Home arrow News arrow Local News arrow Klamath decision is up to Board

Klamath decision is up to Board

2nd community meeting held regarding school grades

Following a second community meeting last week, the question of whether Klamath will get a sixth grade and eventually a seventh and eighth grade rests with the School Board.

Del Norte Superintendent Don Olson introduced the concept of bringing sixth grade back to Margaret Keating Elementary School for the 2013–14 school year at the School Board’s Thursday meeting. The district will be placing the issue on the board’s Feb. 28 agenda for a vote, he said.

During the community meeting in Klamath, Olson said that if the School Board approves reinstating sixth grade at Margaret Keating, the district and community could revisit the idea of reinstating seventh and eighth grade next year.

Olson and Steve Godla, the district’s assistant superintendent of instruction and educational services, also presented the outcome of a survey of Klamath students attending Crescent Elk Middle School.

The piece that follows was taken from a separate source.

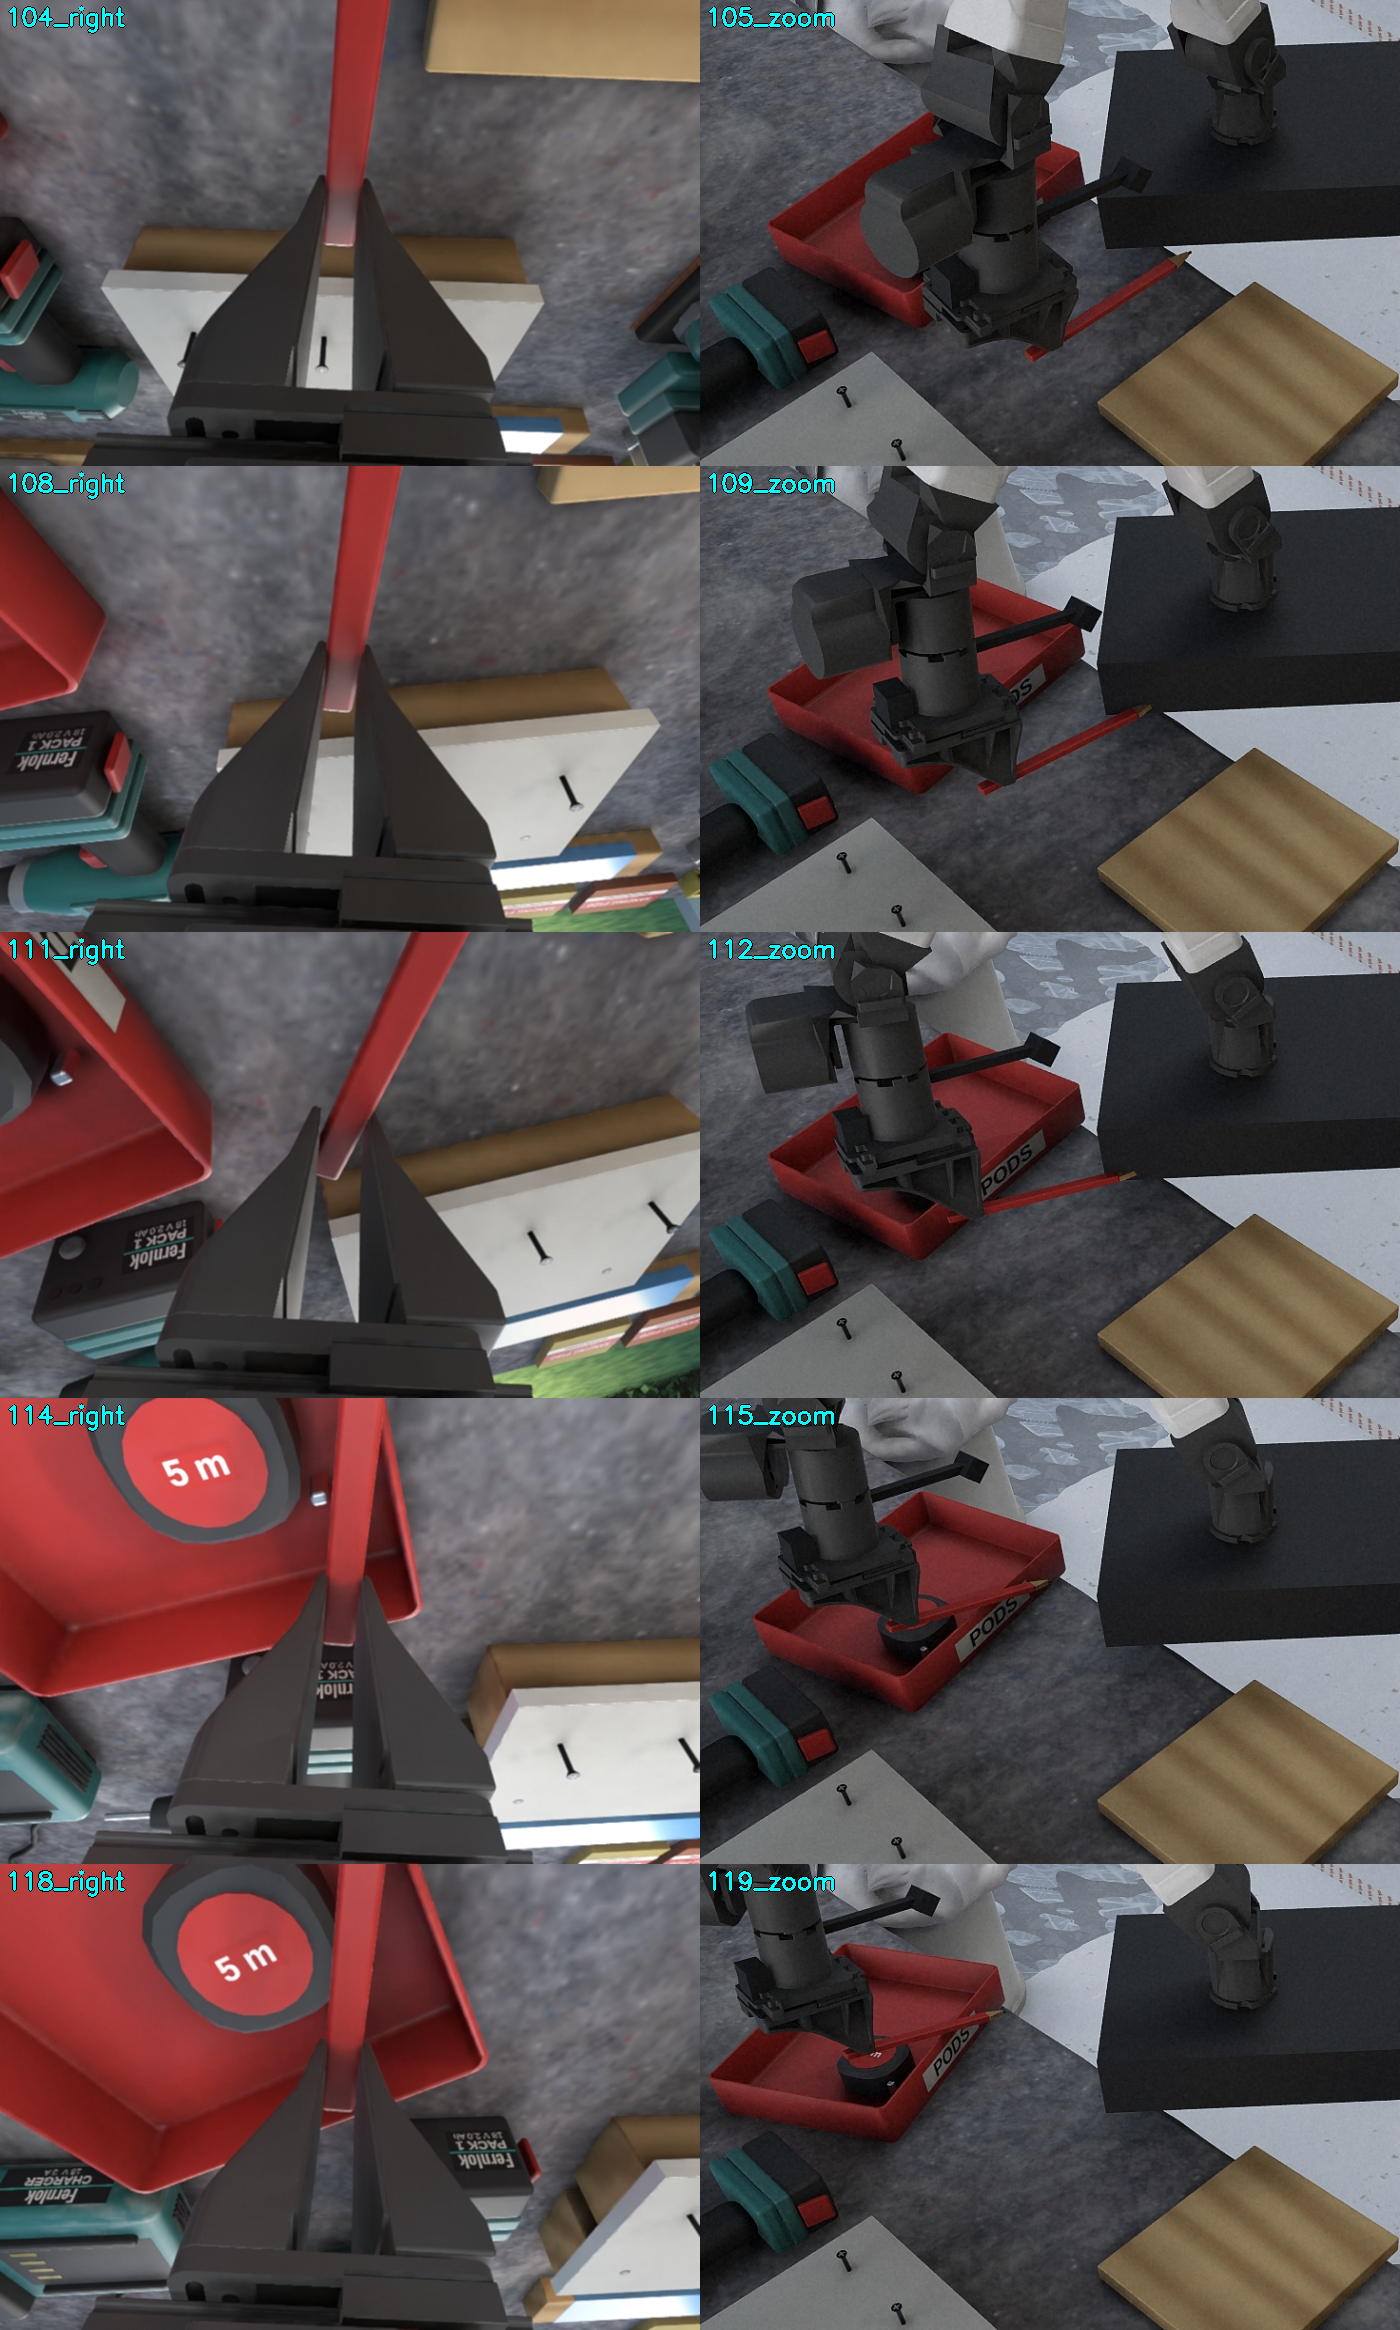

Seventeen students were asked which school they would have attended for sixth grade if they were able to choose and what school they would want to attend for seventh grade if they were able to choose. In both instances, the students overwhelmingly chose Crescent Elk.

Elsie Griffin-Wilder, a kindergarten and after-school program teacher at Margaret Keating, said she held an informal survey of her own when busing kids back to Klamath from Crescent Elk.

“I asked, ‘Hey guys do you want to come back to Margaret Keating?’” She said. “I got a resounding ‘no.’”

Margaret Keating Principal Diane Weise said the parents of two of her four fifth-graders stated they would want their child to stay at Margaret Keating for middle school in a heartbeat. But one parent wasn’t sure.

“They’re really trying to think about, ‘What’s best for my child,’” she said. “They’re taking this seriously.”

The Yurok Tribe opposed the 2005 decision that discontinued grades six through eight at Margaret Keating, said Jim McQuillen, director of the tribe’s Education Department.

During the community meeting, McQuillen asked the district to get input from parents as well as students. He also went before the School Board on Thursday and asked officials about studying how the students are doing academically at Crescent Elk, Castle Rock Charter School or other charter schools.

Special education teacher Amber Cron, who serves as the local California Teachers Association representative, said one of the reasons the district eliminated sixth, seventh and eighth grade at Margaret Keating was to create an easier transition for Klamath students entering high school. 

“If there’s any data prior to the switch and after the switch, I’d like to see that data,” she said. “Were the kids meeting credit (requirements) prior to the transition?”

Shawna Sanderson, who works in Klamath but lives in Crescent City, said her four children attended Margaret Keating. She drives her youngest, a first-grader, to school every morning.

Many employees of the Yurok Tribe live in Crescent City and commute to Klamath, Sanderson said. They worry about where their children go after school. The smaller classroom setting at Margaret Keating benefits students, and the after-school program offers activities until their parents are able to pick them up.

“They are so dedicated,” Sanderson said. “The employees give more of their time and money from their own pocket. So they do have a good program.”

District officials are also concerned about a drop in enrollment at Margaret Keating, according to Olson. At this time last year, the school had 86 students, he said. Now enrollment has dwindled to 70.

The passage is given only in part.